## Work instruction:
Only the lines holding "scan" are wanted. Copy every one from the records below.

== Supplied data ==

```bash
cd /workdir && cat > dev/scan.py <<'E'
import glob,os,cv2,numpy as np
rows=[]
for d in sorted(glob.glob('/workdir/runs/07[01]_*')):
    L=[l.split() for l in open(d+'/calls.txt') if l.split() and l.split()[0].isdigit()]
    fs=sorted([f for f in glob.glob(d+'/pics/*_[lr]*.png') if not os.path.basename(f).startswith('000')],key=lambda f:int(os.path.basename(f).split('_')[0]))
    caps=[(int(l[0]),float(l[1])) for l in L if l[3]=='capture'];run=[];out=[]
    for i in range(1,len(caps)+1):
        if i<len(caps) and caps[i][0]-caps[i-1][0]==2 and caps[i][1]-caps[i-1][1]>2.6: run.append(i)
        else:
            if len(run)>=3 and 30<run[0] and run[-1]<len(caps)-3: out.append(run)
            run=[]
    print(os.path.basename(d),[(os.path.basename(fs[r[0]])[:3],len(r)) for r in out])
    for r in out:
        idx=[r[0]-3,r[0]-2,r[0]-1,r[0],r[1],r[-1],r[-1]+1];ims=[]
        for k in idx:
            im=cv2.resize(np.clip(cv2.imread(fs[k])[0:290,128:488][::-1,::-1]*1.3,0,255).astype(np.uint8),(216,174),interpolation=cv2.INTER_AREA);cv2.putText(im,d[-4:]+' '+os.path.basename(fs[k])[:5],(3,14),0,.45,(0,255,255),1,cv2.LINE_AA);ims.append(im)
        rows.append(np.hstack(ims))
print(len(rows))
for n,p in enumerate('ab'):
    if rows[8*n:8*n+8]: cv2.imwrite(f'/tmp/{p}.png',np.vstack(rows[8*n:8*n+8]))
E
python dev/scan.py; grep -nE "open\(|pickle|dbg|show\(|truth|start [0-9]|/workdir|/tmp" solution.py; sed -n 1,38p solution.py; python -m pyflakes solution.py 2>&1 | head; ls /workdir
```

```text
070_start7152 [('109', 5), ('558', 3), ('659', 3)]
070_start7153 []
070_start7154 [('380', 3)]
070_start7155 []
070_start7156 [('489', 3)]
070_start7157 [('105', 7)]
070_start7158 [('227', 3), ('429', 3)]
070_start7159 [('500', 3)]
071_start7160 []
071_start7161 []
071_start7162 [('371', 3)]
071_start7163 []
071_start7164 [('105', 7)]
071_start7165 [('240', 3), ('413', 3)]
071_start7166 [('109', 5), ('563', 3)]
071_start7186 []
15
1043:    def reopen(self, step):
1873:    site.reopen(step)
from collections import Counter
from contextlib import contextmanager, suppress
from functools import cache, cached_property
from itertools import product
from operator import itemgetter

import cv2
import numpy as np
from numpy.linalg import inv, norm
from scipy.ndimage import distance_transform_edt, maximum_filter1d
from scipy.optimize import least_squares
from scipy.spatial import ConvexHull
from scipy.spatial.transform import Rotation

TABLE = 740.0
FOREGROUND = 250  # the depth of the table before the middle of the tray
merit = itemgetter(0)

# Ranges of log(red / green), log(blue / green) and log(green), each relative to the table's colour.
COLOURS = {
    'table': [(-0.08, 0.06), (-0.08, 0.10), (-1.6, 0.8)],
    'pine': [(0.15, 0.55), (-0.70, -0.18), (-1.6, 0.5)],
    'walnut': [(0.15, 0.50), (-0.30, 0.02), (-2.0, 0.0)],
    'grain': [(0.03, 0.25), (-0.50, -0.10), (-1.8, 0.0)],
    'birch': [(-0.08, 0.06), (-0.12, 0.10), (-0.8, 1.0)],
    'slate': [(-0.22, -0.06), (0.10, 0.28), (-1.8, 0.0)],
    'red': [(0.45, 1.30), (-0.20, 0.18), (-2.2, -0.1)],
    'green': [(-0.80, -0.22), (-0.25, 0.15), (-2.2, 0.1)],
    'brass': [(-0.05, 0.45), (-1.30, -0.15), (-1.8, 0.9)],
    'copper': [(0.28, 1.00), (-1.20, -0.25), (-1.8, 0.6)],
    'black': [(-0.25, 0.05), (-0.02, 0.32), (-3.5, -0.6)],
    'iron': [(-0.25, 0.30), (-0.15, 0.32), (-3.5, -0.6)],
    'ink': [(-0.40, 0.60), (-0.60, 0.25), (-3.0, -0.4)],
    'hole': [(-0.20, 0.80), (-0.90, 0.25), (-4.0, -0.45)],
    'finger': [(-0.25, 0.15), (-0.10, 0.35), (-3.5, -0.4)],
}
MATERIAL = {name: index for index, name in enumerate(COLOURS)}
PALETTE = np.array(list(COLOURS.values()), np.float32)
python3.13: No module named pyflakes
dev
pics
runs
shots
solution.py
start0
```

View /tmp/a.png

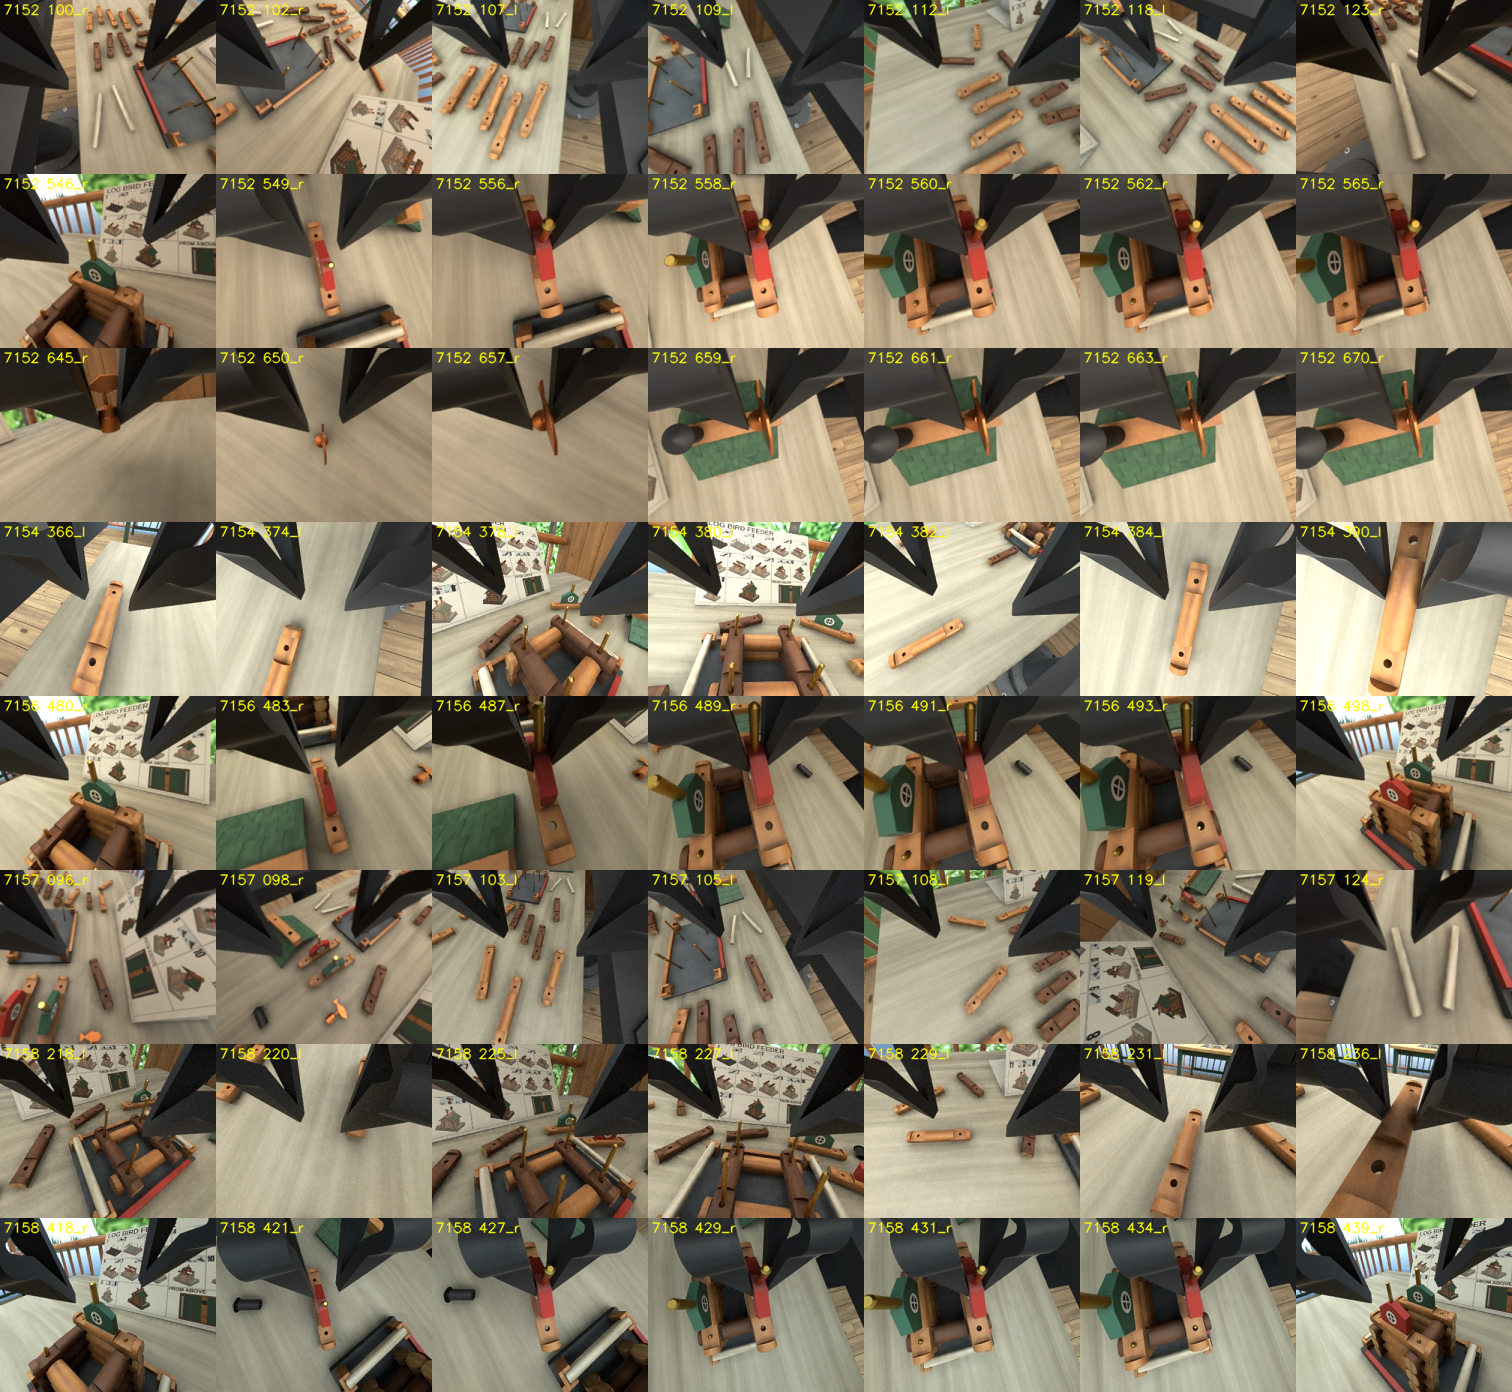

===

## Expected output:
cd /workdir && cat > dev/scan.py <<'E'
python dev/scan.py; grep -nE "open\(|pickle|dbg|show\(|truth|start [0-9]|/workdir|/tmp" solution.py; sed -n 1,38p solution.py; python -m pyflakes solution.py 2>&1 | head; ls /workdir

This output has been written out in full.